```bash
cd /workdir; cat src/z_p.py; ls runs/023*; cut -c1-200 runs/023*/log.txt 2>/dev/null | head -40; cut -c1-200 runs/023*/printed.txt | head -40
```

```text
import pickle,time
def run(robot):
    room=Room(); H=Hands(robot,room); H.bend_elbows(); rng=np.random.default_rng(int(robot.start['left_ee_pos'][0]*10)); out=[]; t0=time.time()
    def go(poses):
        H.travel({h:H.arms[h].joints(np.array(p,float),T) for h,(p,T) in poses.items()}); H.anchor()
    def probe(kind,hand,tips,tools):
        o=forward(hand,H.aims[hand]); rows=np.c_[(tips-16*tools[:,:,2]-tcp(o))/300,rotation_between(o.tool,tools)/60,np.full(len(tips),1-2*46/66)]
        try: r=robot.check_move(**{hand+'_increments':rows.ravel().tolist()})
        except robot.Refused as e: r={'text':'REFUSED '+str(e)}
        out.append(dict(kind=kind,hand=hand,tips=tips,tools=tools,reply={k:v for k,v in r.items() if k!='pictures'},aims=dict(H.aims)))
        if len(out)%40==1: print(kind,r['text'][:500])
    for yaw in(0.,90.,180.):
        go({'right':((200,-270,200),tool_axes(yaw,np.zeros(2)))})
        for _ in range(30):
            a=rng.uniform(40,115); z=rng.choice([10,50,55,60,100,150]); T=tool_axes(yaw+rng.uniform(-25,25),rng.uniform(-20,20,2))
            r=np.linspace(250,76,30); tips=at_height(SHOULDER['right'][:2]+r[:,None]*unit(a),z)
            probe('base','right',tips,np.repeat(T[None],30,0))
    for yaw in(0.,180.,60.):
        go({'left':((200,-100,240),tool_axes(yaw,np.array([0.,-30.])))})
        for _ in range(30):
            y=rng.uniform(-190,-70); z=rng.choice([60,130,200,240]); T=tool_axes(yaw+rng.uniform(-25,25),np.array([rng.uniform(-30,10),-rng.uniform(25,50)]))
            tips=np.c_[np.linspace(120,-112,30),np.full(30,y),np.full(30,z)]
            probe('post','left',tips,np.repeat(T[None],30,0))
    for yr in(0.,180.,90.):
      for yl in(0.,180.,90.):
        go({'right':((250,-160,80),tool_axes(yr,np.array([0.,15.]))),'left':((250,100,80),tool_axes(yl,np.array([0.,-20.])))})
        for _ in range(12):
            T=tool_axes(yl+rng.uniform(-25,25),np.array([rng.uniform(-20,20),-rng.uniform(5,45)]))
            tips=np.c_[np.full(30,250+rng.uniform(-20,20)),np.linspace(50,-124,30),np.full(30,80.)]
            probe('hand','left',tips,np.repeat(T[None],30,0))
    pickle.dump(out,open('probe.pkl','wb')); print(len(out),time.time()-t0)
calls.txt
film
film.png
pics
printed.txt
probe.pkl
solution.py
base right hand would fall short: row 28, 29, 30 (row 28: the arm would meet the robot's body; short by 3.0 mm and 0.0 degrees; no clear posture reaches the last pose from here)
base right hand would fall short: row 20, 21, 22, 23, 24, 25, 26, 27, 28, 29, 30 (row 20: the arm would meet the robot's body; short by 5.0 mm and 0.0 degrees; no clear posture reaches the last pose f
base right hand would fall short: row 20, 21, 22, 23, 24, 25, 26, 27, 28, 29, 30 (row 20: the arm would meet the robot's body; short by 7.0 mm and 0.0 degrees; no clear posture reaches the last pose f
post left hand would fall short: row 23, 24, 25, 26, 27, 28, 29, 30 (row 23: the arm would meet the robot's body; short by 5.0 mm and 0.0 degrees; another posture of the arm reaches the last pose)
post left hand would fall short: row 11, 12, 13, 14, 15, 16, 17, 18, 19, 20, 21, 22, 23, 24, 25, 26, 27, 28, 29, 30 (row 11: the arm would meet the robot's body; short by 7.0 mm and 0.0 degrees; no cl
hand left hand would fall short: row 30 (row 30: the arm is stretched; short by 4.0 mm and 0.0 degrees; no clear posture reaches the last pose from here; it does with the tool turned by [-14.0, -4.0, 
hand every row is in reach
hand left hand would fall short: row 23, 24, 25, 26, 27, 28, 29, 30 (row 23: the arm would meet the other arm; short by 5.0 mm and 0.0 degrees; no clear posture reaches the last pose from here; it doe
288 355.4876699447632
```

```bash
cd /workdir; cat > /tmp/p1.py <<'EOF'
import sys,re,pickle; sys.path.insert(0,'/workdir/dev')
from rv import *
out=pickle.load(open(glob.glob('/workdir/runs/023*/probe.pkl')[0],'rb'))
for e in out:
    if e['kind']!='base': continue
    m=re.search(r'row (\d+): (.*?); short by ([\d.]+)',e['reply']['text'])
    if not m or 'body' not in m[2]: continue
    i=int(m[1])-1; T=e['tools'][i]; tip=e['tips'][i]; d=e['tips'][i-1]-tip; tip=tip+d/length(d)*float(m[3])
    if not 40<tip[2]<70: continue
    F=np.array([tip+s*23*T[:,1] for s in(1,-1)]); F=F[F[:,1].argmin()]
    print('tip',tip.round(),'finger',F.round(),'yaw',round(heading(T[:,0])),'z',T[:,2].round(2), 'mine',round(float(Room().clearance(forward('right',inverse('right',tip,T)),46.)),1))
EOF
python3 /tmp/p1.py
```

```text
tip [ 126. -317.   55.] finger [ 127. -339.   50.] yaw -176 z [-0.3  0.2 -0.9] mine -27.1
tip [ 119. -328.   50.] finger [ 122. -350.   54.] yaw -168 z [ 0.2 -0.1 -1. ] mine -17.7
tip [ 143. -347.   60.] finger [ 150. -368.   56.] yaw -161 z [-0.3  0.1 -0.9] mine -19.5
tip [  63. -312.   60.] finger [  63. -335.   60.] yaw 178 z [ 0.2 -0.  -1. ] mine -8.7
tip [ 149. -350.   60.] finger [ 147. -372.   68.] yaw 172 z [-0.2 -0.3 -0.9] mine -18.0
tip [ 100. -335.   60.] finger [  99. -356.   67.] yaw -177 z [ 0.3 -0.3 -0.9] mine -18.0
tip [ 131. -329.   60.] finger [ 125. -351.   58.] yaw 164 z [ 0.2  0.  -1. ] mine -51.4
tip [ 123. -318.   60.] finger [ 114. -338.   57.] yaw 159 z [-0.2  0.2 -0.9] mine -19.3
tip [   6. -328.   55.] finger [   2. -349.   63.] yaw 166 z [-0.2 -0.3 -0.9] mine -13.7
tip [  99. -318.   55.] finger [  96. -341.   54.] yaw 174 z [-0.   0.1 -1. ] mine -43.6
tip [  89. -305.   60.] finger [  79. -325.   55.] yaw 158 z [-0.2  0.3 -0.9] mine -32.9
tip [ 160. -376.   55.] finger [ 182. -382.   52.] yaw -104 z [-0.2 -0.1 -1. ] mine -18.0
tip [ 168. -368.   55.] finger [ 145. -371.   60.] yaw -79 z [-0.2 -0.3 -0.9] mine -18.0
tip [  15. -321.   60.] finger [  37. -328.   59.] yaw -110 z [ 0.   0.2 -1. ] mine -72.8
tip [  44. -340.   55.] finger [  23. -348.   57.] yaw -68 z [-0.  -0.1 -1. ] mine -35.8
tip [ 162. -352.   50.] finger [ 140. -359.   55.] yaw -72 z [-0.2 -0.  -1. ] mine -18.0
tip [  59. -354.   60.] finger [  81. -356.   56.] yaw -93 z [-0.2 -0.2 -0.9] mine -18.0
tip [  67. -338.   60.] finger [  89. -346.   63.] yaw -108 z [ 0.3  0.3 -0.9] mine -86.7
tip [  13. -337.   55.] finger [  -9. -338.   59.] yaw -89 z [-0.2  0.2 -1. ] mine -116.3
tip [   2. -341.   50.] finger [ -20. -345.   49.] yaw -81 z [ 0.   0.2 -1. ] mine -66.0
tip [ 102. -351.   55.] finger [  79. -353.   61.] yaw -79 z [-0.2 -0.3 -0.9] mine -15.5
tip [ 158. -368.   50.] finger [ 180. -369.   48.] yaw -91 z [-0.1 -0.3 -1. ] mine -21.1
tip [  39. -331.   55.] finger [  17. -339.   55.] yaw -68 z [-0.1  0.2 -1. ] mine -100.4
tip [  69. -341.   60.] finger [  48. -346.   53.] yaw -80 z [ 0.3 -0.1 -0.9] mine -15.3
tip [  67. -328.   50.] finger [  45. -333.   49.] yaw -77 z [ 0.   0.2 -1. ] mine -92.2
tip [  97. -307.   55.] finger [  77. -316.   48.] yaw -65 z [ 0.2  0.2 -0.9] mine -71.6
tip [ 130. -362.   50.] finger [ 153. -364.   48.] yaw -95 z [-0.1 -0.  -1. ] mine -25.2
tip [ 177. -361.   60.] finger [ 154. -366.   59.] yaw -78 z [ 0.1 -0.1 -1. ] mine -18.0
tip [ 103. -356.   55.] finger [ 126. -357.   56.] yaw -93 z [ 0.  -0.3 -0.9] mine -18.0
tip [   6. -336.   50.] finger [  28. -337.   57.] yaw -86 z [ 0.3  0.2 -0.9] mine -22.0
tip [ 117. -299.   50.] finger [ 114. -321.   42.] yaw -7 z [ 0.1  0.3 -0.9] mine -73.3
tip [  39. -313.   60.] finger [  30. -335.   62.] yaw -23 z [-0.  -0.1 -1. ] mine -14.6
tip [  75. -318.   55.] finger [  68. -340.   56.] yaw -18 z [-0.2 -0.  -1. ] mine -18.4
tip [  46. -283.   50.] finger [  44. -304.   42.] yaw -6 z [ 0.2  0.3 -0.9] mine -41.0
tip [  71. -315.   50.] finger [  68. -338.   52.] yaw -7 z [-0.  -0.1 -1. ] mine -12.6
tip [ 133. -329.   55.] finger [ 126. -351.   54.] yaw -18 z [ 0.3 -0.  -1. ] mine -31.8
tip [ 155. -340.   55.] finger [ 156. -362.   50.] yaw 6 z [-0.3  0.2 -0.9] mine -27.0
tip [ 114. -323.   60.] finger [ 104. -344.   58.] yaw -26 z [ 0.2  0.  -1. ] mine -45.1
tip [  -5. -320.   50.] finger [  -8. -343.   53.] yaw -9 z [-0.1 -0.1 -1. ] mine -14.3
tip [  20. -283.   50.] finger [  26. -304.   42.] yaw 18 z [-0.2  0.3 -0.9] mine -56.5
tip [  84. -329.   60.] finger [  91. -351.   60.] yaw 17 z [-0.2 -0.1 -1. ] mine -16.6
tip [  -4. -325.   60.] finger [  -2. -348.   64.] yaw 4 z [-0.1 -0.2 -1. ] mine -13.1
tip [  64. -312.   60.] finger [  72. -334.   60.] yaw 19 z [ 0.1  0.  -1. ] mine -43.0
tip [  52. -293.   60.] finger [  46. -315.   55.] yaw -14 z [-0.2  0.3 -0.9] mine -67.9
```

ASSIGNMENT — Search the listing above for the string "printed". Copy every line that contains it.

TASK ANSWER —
cd /workdir; cat src/z_p.py; ls runs/023*; cut -c1-200 runs/023*/log.txt 2>/dev/null | head -40; cut -c1-200 runs/023*/printed.txt | head -40
printed.txt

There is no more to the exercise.